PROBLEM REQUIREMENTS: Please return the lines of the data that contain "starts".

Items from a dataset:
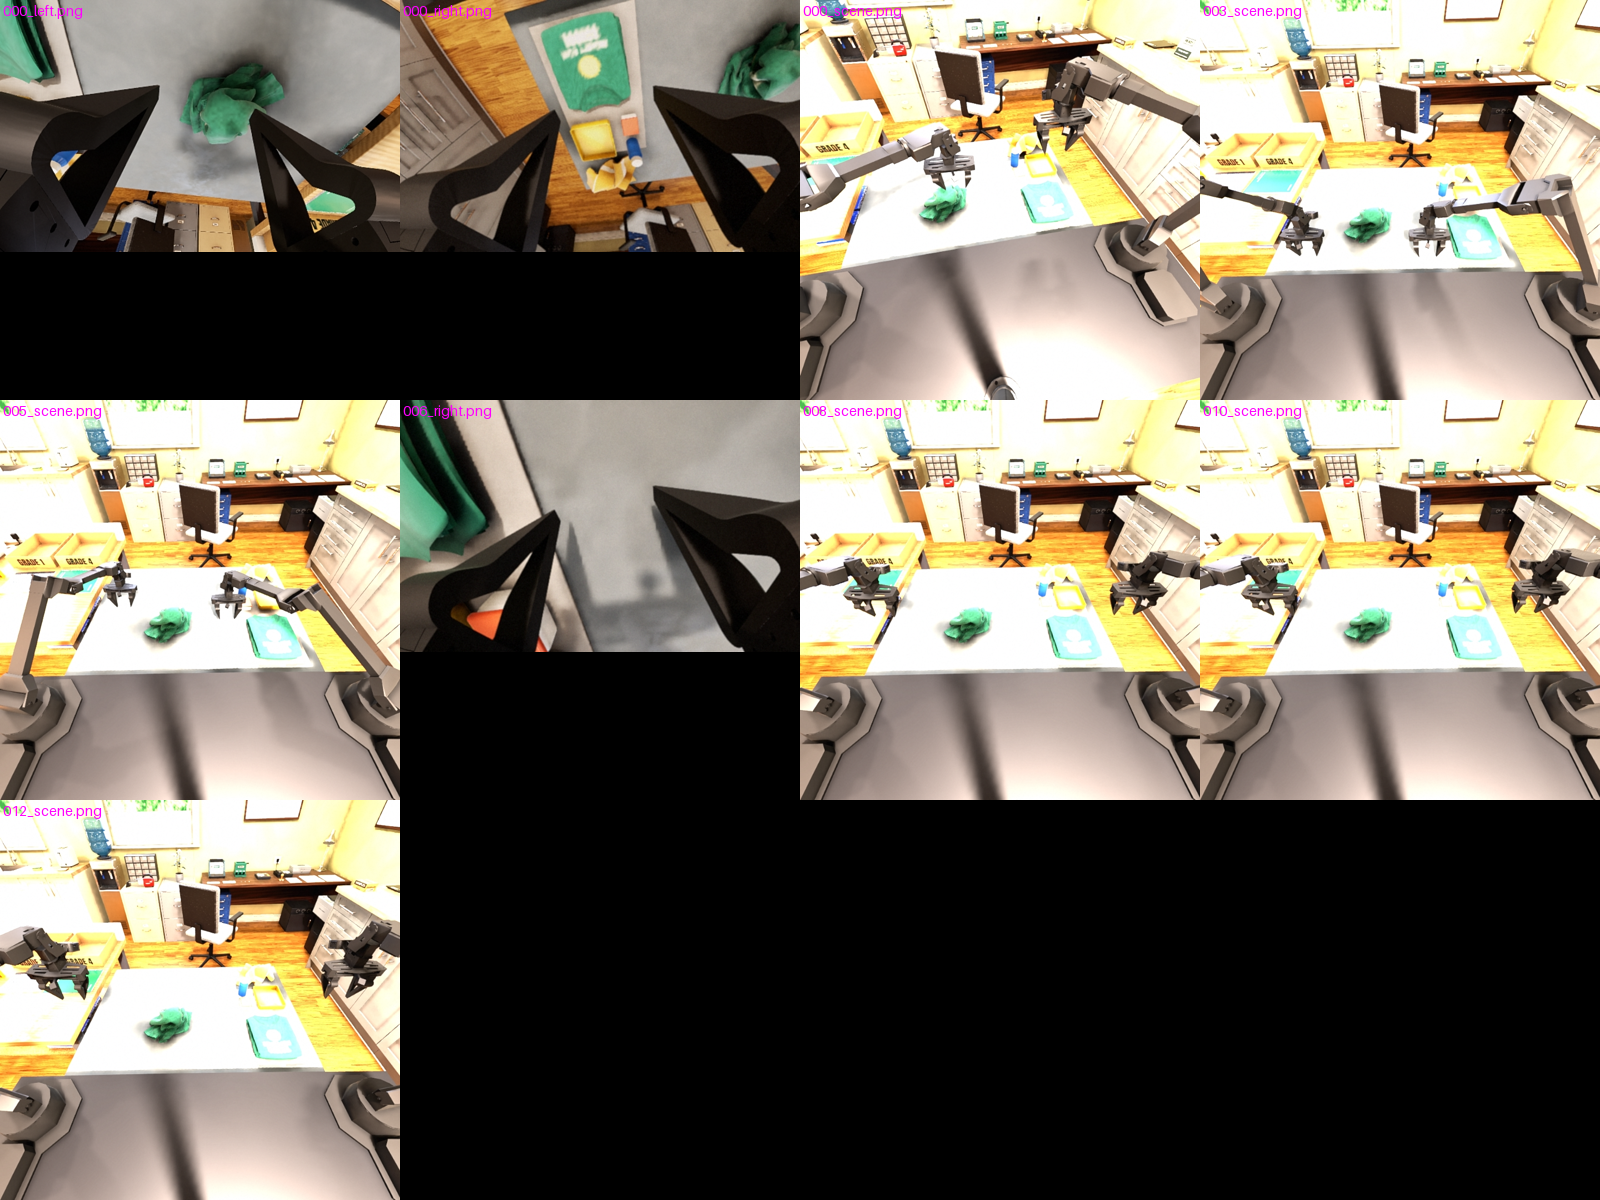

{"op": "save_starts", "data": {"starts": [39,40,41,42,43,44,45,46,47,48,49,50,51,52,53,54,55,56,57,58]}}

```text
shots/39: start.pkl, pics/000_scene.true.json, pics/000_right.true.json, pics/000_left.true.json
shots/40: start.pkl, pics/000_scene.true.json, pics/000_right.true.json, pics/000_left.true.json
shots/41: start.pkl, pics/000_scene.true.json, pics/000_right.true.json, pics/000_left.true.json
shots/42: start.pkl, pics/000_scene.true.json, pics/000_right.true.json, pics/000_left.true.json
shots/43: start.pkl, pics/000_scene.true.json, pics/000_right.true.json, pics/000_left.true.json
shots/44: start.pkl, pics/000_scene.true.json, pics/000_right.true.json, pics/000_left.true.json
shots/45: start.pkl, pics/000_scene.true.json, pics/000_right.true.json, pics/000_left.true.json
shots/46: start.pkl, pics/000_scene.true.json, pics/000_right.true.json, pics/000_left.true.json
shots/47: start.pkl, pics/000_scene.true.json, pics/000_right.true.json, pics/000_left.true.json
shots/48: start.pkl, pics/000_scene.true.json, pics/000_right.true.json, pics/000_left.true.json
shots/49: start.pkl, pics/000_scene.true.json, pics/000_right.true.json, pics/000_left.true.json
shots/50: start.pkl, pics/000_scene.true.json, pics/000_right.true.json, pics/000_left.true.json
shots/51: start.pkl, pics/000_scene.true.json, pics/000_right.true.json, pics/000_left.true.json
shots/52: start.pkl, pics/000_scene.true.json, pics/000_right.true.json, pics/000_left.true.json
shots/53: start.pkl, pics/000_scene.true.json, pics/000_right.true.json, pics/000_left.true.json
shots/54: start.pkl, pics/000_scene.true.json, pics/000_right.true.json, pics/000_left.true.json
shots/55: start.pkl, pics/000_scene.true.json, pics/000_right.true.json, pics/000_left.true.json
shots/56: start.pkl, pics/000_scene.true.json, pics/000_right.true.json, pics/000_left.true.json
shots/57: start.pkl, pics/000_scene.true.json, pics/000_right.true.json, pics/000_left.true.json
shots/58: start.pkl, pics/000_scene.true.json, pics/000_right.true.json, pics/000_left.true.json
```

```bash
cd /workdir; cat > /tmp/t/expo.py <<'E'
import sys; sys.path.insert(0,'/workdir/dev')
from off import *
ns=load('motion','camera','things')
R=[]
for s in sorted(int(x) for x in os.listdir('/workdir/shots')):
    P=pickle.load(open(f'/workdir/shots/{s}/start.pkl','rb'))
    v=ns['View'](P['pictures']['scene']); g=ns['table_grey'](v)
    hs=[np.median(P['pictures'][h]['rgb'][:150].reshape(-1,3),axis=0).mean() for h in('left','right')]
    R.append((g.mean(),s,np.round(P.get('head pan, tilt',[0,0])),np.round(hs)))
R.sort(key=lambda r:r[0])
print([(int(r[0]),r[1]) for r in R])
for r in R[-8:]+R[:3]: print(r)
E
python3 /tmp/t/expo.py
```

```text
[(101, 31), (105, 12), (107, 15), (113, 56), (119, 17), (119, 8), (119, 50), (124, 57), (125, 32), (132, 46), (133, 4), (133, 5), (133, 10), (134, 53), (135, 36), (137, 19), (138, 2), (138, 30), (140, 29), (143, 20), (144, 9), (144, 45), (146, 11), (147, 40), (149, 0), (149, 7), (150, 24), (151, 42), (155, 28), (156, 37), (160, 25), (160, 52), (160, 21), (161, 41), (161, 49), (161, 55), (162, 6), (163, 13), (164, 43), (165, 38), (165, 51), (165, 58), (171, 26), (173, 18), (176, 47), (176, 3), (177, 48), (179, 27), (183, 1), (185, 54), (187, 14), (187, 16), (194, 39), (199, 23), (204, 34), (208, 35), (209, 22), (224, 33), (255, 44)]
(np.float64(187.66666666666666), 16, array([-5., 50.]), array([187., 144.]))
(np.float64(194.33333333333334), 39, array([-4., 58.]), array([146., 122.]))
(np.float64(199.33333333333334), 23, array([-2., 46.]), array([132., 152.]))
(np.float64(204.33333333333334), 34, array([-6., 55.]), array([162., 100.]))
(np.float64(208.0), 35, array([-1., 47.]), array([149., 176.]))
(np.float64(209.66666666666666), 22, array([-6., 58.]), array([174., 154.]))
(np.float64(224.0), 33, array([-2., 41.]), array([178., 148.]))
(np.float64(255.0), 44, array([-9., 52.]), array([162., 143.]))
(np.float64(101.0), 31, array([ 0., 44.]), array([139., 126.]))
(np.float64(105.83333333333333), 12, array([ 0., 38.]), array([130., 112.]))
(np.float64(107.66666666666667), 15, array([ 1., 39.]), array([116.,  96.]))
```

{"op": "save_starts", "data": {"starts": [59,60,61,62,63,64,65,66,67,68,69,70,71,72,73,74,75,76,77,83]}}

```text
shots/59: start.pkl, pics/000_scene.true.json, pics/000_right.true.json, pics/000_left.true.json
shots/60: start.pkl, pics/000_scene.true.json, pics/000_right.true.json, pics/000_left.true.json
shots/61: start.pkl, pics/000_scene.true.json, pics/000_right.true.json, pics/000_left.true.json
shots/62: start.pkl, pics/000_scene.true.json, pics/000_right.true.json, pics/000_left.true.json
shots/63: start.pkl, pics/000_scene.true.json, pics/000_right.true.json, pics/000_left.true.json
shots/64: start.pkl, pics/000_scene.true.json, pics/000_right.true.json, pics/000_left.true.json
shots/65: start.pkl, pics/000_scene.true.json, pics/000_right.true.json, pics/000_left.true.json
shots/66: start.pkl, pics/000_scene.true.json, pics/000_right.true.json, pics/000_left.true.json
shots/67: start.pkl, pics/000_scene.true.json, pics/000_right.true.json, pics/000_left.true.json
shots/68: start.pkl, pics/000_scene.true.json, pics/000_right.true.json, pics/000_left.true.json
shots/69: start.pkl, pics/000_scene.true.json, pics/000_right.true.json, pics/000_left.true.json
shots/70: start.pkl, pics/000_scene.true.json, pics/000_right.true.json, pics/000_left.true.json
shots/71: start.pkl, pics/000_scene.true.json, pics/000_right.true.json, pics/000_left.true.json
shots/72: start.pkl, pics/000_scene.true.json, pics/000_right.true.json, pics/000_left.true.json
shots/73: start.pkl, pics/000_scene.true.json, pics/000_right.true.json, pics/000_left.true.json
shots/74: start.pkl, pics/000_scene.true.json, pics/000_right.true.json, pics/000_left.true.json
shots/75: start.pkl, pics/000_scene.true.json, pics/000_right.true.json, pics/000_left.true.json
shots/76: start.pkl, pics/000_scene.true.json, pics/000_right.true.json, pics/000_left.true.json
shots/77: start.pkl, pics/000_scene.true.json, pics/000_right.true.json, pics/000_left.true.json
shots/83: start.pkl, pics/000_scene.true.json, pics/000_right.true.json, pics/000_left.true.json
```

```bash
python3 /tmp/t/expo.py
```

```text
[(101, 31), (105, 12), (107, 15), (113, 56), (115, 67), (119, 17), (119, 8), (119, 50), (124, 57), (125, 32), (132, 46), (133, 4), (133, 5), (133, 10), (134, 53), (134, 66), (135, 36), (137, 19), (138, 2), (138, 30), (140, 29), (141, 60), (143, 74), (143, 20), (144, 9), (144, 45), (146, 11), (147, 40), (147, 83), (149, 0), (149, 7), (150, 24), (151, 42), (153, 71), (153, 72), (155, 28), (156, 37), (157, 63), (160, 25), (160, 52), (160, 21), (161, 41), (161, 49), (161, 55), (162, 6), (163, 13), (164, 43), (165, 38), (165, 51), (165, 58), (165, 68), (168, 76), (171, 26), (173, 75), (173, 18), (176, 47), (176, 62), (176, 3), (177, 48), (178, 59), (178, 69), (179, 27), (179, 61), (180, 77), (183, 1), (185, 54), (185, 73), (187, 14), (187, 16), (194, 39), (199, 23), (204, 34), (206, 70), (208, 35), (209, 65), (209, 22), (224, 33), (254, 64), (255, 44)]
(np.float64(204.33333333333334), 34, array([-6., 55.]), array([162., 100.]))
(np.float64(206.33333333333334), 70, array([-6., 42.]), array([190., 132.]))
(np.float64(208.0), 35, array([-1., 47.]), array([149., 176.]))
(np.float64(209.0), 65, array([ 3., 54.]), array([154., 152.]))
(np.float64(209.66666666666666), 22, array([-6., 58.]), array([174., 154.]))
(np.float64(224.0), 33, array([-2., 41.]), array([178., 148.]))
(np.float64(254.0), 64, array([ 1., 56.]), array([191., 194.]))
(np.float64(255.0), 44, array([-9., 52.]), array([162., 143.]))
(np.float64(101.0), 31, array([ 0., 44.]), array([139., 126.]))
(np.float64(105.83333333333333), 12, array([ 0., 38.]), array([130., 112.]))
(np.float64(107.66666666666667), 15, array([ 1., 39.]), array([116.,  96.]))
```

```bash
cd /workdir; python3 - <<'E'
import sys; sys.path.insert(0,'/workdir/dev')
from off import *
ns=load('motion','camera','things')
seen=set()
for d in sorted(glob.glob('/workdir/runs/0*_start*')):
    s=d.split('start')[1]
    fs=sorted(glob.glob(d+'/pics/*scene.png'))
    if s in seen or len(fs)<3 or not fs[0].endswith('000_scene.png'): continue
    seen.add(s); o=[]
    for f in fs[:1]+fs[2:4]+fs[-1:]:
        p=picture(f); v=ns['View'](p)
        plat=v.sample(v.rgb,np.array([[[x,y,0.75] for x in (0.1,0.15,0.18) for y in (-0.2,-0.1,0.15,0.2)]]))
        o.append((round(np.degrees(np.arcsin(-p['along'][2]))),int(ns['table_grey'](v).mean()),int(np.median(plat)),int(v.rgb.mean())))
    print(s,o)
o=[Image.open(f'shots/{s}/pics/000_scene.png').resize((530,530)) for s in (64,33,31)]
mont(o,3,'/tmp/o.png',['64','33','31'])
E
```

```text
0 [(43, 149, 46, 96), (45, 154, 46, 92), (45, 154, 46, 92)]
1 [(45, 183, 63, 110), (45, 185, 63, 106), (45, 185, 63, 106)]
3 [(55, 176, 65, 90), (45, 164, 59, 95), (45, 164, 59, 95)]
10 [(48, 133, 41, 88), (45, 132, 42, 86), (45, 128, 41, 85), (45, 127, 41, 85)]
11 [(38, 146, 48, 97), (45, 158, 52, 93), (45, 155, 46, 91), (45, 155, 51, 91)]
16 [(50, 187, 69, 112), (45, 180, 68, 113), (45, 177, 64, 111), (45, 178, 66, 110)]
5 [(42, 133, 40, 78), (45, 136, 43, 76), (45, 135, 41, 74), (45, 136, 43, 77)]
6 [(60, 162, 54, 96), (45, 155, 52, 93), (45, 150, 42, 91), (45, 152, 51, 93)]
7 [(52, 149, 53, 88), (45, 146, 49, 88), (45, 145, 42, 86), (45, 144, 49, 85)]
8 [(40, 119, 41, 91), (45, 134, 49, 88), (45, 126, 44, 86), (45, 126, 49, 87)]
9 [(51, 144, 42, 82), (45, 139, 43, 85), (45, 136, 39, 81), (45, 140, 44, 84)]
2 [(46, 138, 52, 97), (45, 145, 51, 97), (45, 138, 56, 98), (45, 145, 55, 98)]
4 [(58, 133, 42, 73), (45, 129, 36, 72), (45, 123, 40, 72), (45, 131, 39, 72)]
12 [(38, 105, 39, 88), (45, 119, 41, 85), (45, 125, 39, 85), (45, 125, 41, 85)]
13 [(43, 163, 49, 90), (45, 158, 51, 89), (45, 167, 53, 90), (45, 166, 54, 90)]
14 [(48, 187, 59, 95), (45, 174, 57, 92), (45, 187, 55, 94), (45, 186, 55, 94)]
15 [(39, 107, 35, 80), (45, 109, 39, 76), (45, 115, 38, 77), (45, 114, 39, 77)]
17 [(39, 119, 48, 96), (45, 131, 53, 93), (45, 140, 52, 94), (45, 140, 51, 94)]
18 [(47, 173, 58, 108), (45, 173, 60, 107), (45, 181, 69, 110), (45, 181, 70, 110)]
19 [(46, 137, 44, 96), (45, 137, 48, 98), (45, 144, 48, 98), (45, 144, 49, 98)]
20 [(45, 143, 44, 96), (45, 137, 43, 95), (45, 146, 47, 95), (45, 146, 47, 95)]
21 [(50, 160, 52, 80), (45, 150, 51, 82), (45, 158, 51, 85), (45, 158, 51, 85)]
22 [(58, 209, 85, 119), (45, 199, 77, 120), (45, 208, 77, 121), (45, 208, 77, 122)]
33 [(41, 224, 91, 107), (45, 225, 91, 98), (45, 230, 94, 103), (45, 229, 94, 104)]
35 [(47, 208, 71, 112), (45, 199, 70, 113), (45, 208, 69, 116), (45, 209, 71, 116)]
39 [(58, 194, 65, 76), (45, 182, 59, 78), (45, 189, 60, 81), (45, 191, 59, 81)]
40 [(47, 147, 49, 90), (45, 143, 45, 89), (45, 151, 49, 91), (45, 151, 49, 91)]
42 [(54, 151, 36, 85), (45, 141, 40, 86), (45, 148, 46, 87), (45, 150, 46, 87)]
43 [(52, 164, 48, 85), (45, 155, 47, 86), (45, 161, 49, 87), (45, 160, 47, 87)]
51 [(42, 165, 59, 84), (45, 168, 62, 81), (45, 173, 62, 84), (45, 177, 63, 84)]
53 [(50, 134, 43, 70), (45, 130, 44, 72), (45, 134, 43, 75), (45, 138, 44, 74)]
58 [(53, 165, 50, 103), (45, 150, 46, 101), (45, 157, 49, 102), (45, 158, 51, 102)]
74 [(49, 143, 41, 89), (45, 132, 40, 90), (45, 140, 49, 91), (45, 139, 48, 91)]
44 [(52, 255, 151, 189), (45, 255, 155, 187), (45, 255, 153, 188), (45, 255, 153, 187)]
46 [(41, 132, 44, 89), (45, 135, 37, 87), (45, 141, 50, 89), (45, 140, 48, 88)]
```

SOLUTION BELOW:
{"op": "save_starts", "data": {"starts": [39,40,41,42,43,44,45,46,47,48,49,50,51,52,53,54,55,56,57,58]}}
{"op": "save_starts", "data": {"starts": [59,60,61,62,63,64,65,66,67,68,69,70,71,72,73,74,75,76,77,83]}}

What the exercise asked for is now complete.